Le scuole, e non è una provocazione, dovrebbero essere sempre aperte e connesse ventiquattro ore su ventiquattro, come succede in tutte le case, e consentire, a chi lo desidera, di restare a scuola fino a sera. Pur non tralasciando l’importanza fondamentale di una frequenza in presenza, che punti sulla relazione educativa e formativa, le scuole dovrebbero fornire la possibilità, specialmente a chi non ne ha l’occasione fuori da scuola, di collegarsi a Internet sempre e in ogni momento, nelle aule e nei corridoi, durante gli intervalli di ricreazione, le lezioni e anche le prove di verifica; insomma, ogniqualvolta l’utilizzo della rete possa favorire il raggiungimento di obiettivi evoluti, formativi e culturali” (pp. 116-119)

Conclusione

Insomma, un libro da leggere con attenzione perché pieno di spunti, riflessioni, squarci d’orizzonte.

Ad esempio: “Vorrei concludere questo libro parlando di tutto meno che di Internet, al quale ho dedicato fin troppo spazio nel libro e nella mia esperienza professionale, preventiva e clinica. Purtroppo, però, sull’uso giovanile di smartphone, social e videogiochi, si proiettano e si concentrano, oggi più che mai, gran parte delle povertà educative e delle fragilità degli adulti che vivono a stretto contatto con gli adolescenti. Dunque, ecco ancora poche parole, volutamente sintetizzate in slogan concettuali. Oggi abitiamo in una società onlife, l’abbiamo inventata e alimenta noi adulti e non ha più alcun senso continuare a non accettare questo dato di fatto: non esiste più distinzione tra vita reale e vita virtuale, tra esperienza reale ed esperienza virtuale. Internet è come la vita, anzi è la vita, in cui succede e può succedere di tutto. Interroghiamoci pure su come sia stato possibile che l’essere umano facesse questa fine, ma, nel frattempo, concentriamoci su come aiutare e sostenere le nuove generazioni a vivere in questo presente, a individuare e allenare i propri talenti, a realizzare sé stessi e a dare forma al proprio vero Sé nella società on life” (p. 190).

Una ricetta (per chiudere)

Ognuno è unico e nessuno è uguale a un altro.
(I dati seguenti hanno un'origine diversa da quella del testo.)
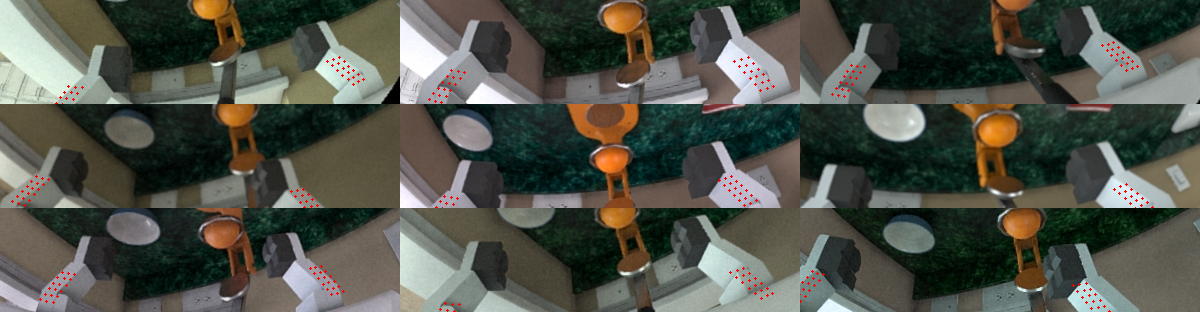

Non esistono ricette o formule che consentano di declinare la nostra funzione affettiva, educativa relazionale.

Se però proprio se ne vuole una, Lancini, con una stupefacente capriola concettuale, ne fornisce una in due parti, riprendendola dalle lezioni dei cuochi gourmet, Canavacciuolo in primis.

Ed ecco la “ricetta” in due mosse

  1. non fermare mai le emozioni, lasciarle fluire (e non solo in cucina)
  2. per realizzare un buon piatto, per poter aspirare a un risultato davvero soddisfacente occorre conoscere e rispettare la materia prima

L’educazione come esperienza di “cucina”.

Mi torna alla mente un maestro, Sergio De Giacinto, che proprio questo sosteneva in un libro geniale e impossibile (Educazione come sistema. Studio per una formalizzazione della teoria pedagogica, Brescia, La Scuola, 1977) che dopo affascinanti (e per me giovane studente anche abbastanza incomprensibili) formalizzazioni alla Wittgestein chiudeva dicendo che la pedagogia era una scienza “seconda”, come la arte culinaria e la medicina.

Insomma, un libro da leggere, quello di Lancini.